Любава кивнула, но не ушла.
– Что еще? – удивился Малыга.
– Замуж! – напомнила Любава.
– Так не звал! – изумился Малыга.
– Сказал, что я по нраву.
– Ну… – Малага почесал в затылке. – Сказать-то всякое можно. Рассуди сама, куда мне жениться, старому? Смеяться станут.
– Не станут! – возразила Любава. – За тебя любая пойдет!

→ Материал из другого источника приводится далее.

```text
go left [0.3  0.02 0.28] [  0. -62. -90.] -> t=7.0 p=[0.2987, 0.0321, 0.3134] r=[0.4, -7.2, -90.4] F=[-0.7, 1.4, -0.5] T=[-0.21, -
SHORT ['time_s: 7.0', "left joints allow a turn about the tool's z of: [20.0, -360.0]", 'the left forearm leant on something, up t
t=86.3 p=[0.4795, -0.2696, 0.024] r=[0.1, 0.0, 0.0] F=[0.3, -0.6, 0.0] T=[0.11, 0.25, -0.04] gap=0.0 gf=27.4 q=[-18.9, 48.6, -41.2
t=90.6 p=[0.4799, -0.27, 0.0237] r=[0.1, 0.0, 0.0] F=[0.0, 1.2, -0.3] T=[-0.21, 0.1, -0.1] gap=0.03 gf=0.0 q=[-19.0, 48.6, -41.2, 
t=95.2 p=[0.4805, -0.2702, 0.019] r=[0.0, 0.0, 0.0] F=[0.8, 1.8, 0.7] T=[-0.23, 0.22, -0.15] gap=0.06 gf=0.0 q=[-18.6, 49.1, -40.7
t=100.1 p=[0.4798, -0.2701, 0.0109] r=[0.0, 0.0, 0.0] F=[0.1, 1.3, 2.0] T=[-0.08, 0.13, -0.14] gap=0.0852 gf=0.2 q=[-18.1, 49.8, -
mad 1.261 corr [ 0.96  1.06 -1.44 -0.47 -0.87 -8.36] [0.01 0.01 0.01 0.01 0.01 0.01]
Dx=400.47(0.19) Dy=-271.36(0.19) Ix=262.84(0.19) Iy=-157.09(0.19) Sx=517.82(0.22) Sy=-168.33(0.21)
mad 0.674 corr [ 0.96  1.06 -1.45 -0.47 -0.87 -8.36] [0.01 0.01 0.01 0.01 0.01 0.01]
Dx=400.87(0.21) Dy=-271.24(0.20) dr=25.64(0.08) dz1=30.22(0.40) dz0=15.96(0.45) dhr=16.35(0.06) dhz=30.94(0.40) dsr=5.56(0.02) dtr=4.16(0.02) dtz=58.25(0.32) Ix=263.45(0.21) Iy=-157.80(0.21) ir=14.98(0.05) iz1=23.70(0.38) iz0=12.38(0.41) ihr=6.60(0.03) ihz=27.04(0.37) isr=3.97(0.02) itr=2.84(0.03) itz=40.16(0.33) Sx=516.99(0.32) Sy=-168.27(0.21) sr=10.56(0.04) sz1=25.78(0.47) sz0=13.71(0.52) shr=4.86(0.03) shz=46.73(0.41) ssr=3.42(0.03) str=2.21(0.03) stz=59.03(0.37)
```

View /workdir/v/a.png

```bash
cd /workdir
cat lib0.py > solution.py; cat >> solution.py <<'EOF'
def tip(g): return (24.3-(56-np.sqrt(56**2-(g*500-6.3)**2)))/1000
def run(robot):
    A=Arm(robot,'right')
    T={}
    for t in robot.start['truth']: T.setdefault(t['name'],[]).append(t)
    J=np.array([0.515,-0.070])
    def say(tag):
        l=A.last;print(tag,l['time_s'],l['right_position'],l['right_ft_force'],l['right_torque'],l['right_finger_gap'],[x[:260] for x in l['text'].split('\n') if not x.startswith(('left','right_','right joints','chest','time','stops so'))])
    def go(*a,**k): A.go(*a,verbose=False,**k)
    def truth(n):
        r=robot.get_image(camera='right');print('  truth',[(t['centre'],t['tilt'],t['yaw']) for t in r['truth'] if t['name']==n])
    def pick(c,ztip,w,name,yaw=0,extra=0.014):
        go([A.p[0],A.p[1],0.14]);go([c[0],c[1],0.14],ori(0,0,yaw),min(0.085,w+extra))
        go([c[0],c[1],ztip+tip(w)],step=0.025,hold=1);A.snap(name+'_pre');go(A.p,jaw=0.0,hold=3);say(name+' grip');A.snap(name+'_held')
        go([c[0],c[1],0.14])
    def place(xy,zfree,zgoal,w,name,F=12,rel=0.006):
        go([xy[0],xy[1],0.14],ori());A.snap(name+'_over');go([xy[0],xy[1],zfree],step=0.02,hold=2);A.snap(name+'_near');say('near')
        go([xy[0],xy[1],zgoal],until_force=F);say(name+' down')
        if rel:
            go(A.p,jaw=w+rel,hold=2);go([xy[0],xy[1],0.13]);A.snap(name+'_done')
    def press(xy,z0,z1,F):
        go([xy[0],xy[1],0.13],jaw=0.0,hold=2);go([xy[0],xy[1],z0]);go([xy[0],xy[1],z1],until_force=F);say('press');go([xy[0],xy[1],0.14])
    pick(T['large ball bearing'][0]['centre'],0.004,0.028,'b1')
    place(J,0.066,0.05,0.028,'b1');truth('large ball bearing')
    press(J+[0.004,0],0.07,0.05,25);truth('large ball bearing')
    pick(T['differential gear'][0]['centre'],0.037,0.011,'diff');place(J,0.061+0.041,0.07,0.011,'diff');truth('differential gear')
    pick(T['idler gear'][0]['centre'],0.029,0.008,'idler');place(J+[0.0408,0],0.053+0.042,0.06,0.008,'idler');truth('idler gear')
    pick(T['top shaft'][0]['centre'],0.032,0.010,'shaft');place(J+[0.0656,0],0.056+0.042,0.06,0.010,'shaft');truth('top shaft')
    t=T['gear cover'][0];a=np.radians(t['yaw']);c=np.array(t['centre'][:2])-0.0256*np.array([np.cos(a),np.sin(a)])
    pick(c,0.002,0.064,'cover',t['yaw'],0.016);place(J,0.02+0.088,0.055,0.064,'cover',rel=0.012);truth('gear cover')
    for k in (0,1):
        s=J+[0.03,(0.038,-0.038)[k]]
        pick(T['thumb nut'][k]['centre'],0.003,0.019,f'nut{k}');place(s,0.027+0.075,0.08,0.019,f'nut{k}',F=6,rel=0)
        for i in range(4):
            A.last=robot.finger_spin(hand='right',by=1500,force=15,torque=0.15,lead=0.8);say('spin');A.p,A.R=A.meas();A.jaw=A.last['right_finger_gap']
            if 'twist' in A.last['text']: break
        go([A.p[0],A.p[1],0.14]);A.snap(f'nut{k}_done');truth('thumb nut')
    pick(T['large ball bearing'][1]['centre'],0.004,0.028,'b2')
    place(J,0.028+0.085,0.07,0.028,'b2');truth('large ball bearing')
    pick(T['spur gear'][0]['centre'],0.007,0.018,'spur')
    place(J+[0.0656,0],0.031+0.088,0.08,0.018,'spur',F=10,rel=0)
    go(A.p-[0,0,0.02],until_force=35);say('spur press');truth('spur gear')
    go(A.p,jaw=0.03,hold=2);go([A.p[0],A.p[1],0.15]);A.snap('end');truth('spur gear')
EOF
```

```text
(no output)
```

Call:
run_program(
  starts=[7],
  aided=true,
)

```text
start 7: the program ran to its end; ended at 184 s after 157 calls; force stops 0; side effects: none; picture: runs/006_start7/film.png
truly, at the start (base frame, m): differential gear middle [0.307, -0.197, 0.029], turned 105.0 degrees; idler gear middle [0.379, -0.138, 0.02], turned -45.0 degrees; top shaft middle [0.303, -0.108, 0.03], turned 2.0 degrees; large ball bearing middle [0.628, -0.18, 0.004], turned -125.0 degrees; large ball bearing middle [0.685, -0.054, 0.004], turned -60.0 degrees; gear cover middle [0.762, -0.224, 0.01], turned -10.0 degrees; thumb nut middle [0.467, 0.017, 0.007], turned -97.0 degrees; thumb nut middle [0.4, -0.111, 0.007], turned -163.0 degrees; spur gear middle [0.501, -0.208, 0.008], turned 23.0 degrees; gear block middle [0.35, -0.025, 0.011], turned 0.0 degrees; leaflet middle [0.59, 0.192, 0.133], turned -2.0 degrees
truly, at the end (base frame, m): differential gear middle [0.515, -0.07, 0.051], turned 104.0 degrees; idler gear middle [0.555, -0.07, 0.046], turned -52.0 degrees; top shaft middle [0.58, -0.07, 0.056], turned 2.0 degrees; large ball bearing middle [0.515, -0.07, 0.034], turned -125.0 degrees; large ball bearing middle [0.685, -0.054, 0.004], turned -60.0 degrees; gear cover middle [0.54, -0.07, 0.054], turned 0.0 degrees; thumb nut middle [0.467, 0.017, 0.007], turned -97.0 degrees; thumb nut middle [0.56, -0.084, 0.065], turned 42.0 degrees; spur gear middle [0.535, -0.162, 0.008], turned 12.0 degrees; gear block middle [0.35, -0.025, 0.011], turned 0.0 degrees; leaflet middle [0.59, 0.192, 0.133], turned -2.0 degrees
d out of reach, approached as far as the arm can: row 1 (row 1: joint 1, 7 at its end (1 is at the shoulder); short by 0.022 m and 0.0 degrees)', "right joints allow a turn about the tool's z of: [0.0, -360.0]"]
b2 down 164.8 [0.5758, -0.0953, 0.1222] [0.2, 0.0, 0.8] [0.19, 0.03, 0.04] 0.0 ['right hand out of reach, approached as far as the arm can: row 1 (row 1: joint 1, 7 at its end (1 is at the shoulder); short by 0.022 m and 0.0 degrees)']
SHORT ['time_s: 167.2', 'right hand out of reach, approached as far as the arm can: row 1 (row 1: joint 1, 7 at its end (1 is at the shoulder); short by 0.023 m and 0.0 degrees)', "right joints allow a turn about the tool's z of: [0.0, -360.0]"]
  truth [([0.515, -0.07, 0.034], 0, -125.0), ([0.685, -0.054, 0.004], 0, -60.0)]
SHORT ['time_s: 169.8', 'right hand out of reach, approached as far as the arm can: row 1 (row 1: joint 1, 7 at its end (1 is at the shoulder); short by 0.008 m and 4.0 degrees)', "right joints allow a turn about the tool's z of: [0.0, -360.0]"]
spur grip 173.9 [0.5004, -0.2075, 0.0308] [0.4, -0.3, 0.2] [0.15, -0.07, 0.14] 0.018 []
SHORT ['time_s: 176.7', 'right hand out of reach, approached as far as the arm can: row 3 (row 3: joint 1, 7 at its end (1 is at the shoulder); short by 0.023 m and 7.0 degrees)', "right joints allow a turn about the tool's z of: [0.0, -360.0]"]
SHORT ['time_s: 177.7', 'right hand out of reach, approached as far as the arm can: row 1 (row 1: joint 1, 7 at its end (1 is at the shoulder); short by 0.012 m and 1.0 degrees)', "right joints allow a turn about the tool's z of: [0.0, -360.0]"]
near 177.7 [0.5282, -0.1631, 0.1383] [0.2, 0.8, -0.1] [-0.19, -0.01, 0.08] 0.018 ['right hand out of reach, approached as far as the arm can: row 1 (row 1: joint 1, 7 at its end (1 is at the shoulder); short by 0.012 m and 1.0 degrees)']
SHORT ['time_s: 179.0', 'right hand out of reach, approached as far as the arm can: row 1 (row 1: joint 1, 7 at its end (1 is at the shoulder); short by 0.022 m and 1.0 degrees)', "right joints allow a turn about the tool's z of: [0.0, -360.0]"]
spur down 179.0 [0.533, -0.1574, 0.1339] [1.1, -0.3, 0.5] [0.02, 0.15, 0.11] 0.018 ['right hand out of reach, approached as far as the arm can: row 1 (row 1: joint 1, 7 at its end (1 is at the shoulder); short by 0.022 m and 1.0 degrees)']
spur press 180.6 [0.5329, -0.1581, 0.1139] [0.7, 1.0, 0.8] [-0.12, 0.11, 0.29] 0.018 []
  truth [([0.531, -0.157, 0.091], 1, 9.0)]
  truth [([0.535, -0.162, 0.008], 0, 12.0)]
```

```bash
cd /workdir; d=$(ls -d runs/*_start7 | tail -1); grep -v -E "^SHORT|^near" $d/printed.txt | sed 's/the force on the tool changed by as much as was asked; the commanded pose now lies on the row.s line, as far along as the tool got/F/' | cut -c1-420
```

– Так уж и любая! – не согласился Малыга. – Вдова – еще поверю, но чтоб девка? Девке со стариком невместно.
Любава потупилась.
– Не девка я, – сказала чуть слышно, – сам знаешь. Хоть батюшка и объявил, но девство порушено… И лет мне много – двадцать три. Как для тебя – так в самый раз! – добавила торопливо.
– Думаешь? – спросил Малыга.
Любава кивнула. Малыга прошелся по гриднице во второй раз.
– За тех, кто звал, не шла, – сказал, встав против просительницы. – За меня сама просишься. Захотела в посадницы?
Любава покачала головой.
– Тогда отчего?
– Ты мне по нраву. Крепкий, статный и гожий. С виду строг, но сердцем добрый. Встретил ласково, помочь обещал. Другой бы выгнал.
7
Был такой обычай на Руси. Изнасилованную девушку объявляли в церкви оставшейся девственной.